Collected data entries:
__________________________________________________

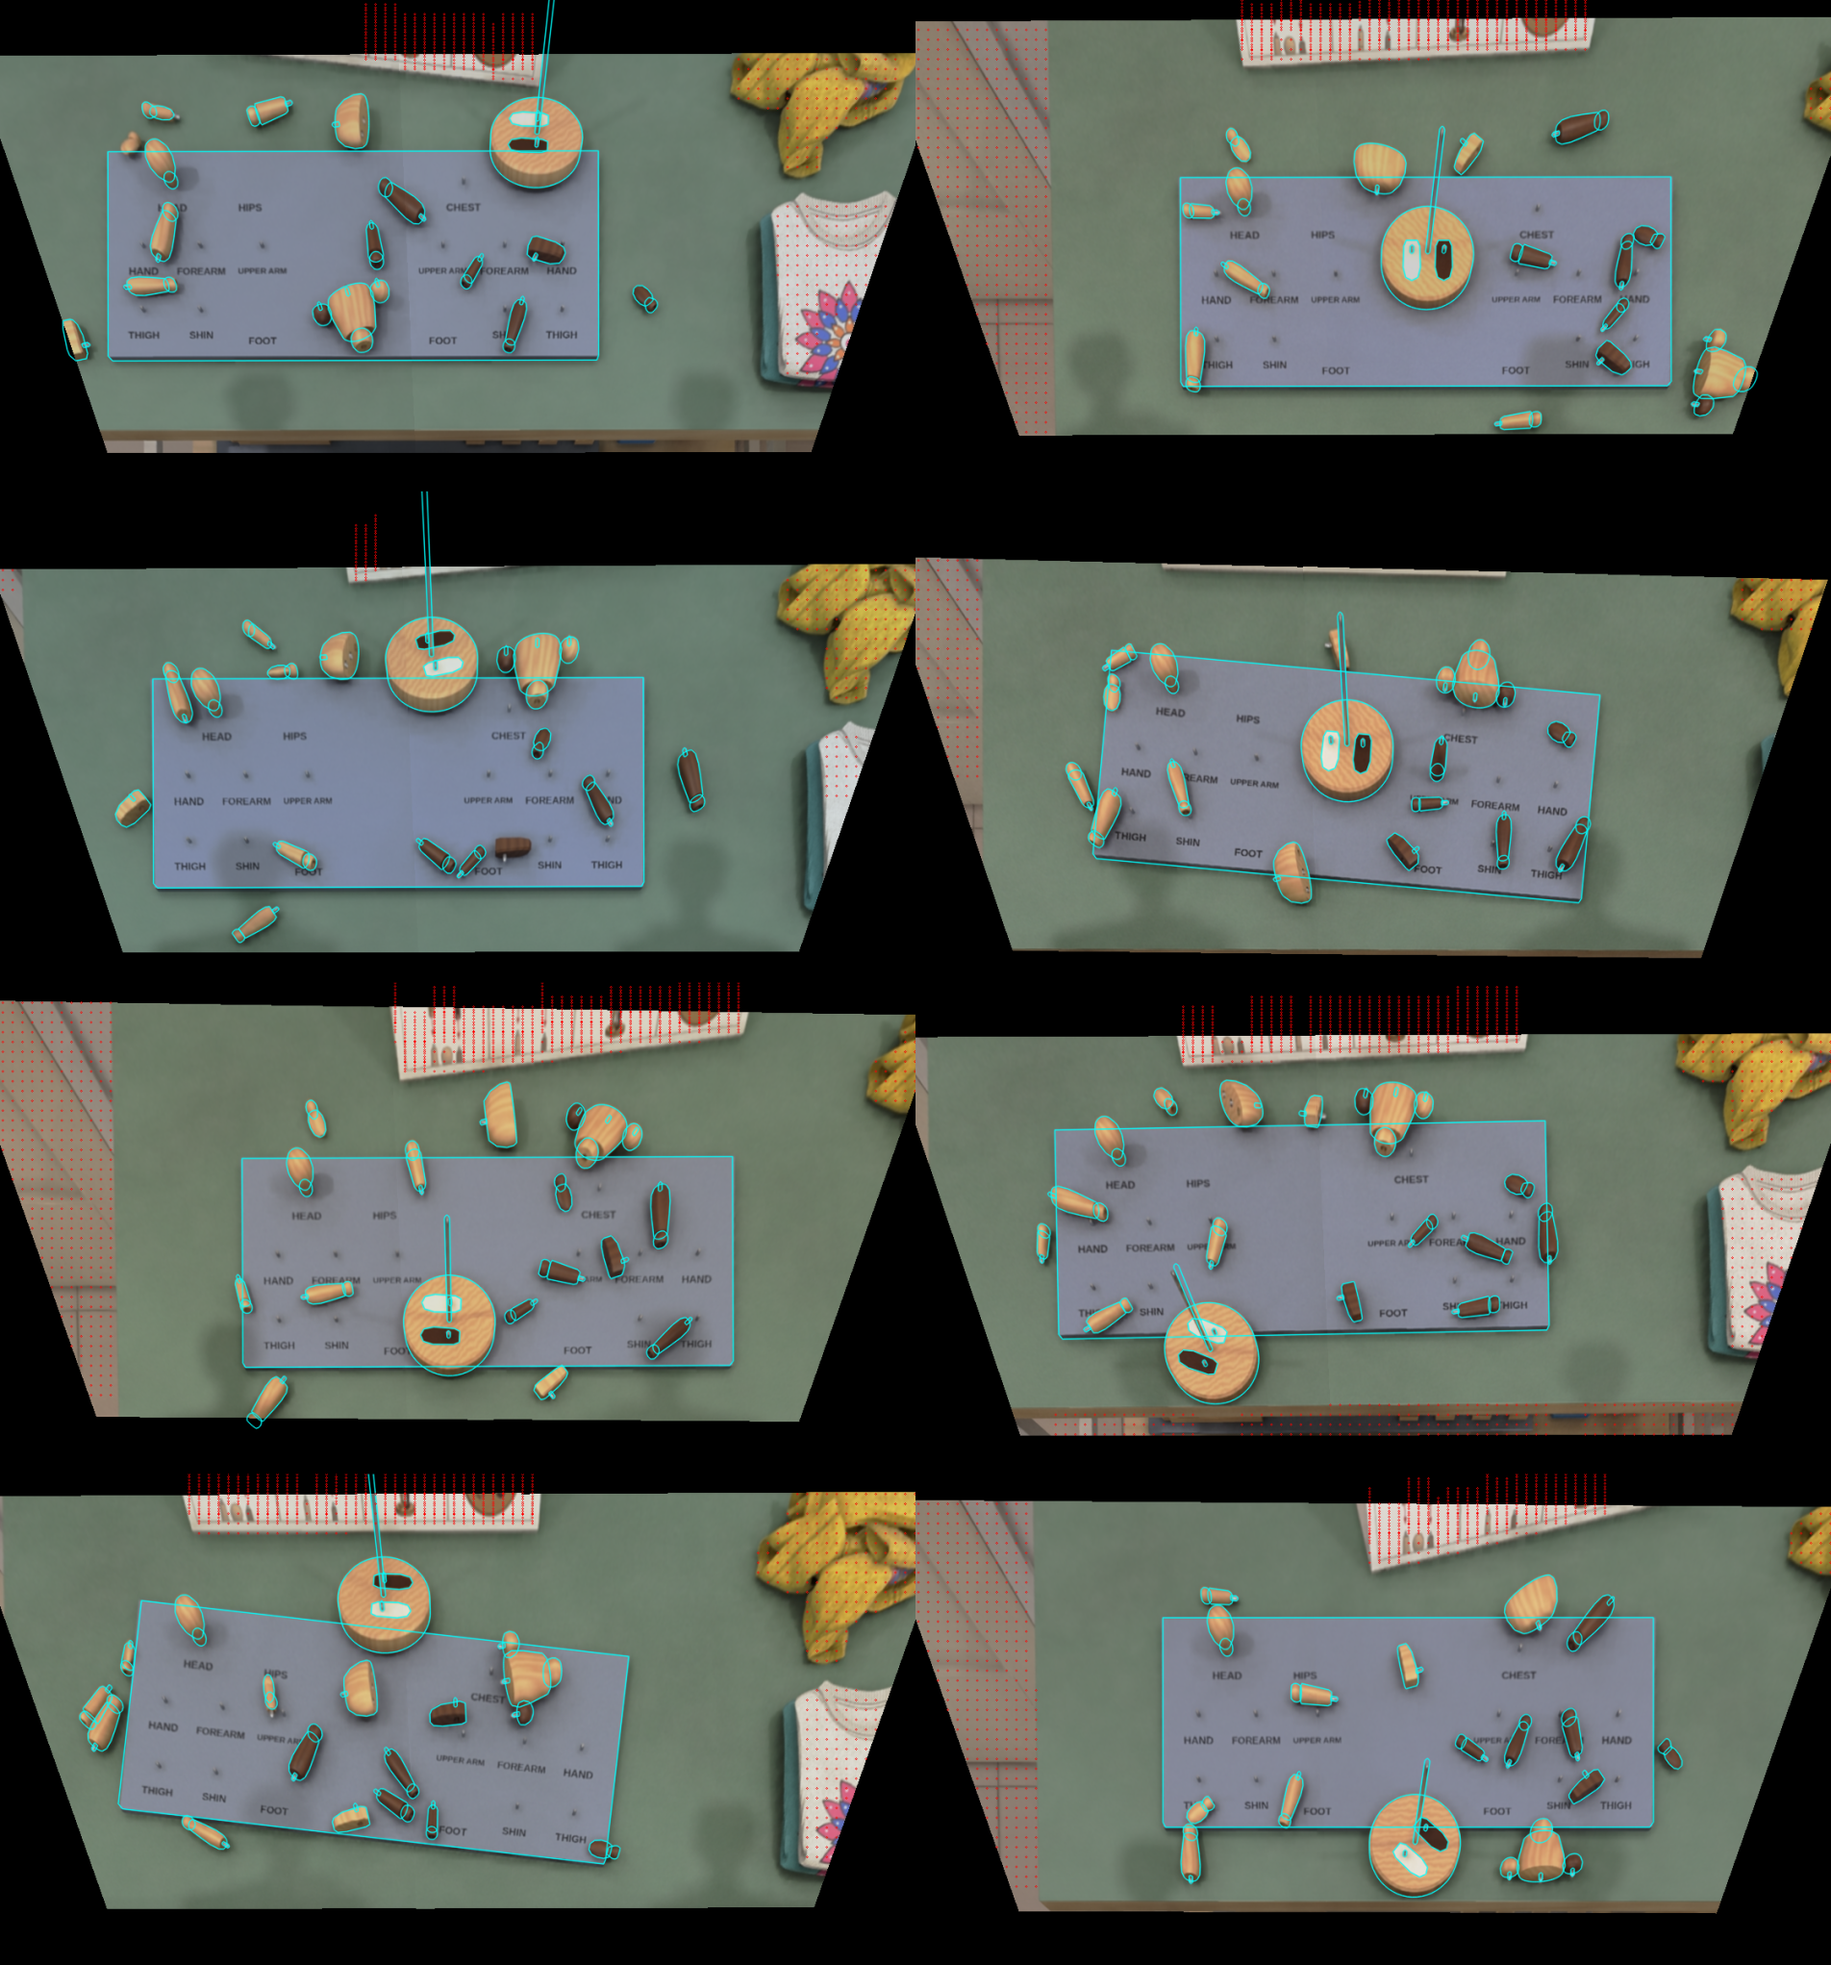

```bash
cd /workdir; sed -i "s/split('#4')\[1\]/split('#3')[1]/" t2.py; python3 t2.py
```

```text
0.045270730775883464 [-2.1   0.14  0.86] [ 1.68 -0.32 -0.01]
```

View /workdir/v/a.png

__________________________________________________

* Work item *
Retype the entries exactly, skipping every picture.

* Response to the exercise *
```bash
cd /workdir; sed -i "s/split('#4')\[1\]/split('#3')[1]/" t2.py; python3 t2.py
```

```text
0.045270730775883464 [-2.1   0.14  0.86] [ 1.68 -0.32 -0.01]
```

View /workdir/v/a.png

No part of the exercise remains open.